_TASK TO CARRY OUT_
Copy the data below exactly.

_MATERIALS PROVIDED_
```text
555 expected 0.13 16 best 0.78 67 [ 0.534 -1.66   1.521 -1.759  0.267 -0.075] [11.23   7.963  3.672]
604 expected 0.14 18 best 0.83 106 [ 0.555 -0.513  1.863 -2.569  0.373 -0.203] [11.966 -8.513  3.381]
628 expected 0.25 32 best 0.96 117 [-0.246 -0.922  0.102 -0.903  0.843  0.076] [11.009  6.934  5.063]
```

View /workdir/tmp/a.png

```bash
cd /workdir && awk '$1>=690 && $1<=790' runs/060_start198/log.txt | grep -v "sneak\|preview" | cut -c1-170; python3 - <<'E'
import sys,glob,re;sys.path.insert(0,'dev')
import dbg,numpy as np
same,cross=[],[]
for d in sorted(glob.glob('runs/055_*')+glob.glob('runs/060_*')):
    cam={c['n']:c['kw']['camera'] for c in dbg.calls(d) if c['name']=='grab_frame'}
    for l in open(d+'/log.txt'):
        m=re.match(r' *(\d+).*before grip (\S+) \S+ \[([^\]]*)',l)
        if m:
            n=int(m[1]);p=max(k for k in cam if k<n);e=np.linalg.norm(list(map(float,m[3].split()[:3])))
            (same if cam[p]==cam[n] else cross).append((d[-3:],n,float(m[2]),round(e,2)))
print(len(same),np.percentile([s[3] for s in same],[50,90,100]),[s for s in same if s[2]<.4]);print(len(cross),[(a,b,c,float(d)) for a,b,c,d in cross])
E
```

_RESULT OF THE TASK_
```text
555 expected 0.13 16 best 0.78 67 [ 0.534 -1.66   1.521 -1.759  0.267 -0.075] [11.23   7.963  3.672]
604 expected 0.14 18 best 0.83 106 [ 0.555 -0.513  1.863 -2.569  0.373 -0.203] [11.966 -8.513  3.381]
628 expected 0.25 32 best 0.96 117 [-0.246 -0.922  0.102 -0.903  0.843  0.076] [11.009  6.934  5.063]
```

View /workdir/tmp/a.png

```bash
cd /workdir && awk '$1>=690 && $1<=790' runs/060_start198/log.txt | grep -v "sneak\|preview" | cut -c1-170; python3 - <<'E'
import sys,glob,re;sys.path.insert(0,'dev')
import dbg,numpy as np
same,cross=[],[]
for d in sorted(glob.glob('runs/055_*')+glob.glob('runs/060_*')):
    cam={c['n']:c['kw']['camera'] for c in dbg.calls(d) if c['name']=='grab_frame'}
    for l in open(d+'/log.txt'):
        m=re.match(r' *(\d+).*before grip (\S+) \S+ \[([^\]]*)',l)
        if m:
            n=int(m[1]);p=max(k for k in cam if k<n);e=np.linalg.norm(list(map(float,m[3].split()[:3])))
            (same if cam[p]==cam[n] else cross).append((d[-3:],n,float(m[2]),round(e,2)))
print(len(same),np.percentile([s[3] for s in same],[50,90,100]),[s for s in same if s[2]<.4]);print(len(cross),[(a,b,c,float(d)) for a,b,c,d in cross])
E
```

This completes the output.